OK, I see what you're talking about now. It really shouldn't be that big of a deal. The value of things change all the time. The amount of gold in circulation would also slightly increase every year to help offset the deflation. Its natural for the price of things to fall as they get cheaper to produce. Throughout the the 1800s there was a deflationary environment. 1 oz of gold bought more in 1900 than it did in 1800. I don't see this as that big of a problem as you make it out to be though.
Deflation is a massive problem tho. Some people like to think deflation is great, I can save a dollar now, do nothing and it will be worth more later. => Free money. I win.
One major problem is that it means the real value of your debts is also increasing, while the price of the asset is falling.

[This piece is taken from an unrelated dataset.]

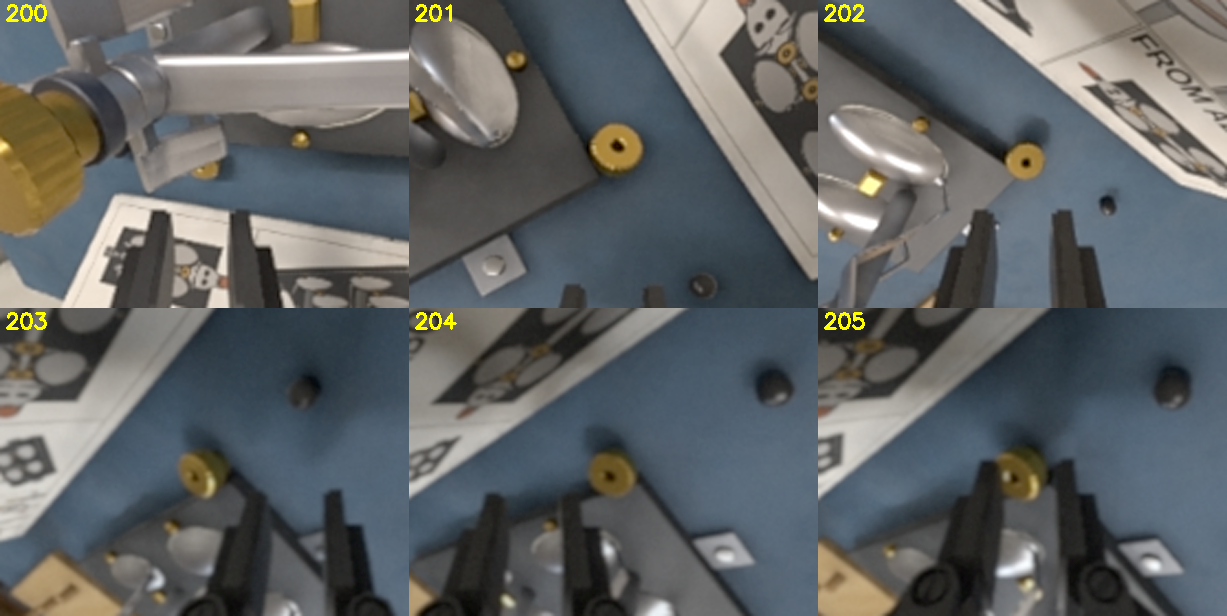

EG. In normal inflationary scenario. You bought a house in 1975 for $50000. Your monthly payment of ~$300/mo was a significant portion of your say, $8000 a year annual income. No bother, by 2000, $300/mo is dirt cheap out of your $50000 a year income, and the house (asset) value is $300000.
Deflation:
House: $50K, $300/mo, $8K/yr salary.
25 years later: Still paying $300/mo, but now wage deflation has forced your salary down to $1200/yr. What, you thought your salary would go up?
The house's market value is only say $10000. You are screwed.
Now apply this to real life. Current home asset prices and household debt. Even the National debt. Does it sound better to inflate or deflate? Expand or contract monetary supply?
Play this game again, but instead you are some nut who bought the house for 14 lbs of gold, and agreed to pay an oz/mo for 30 years. How is the debt payments going to feel in 25 yrs if inflation (really asset value fluctuation) was magically set at 0?
This is why the Chairman of the Fed is looking at the Chairman of the Senate Banking Committee like's he's a fking retard.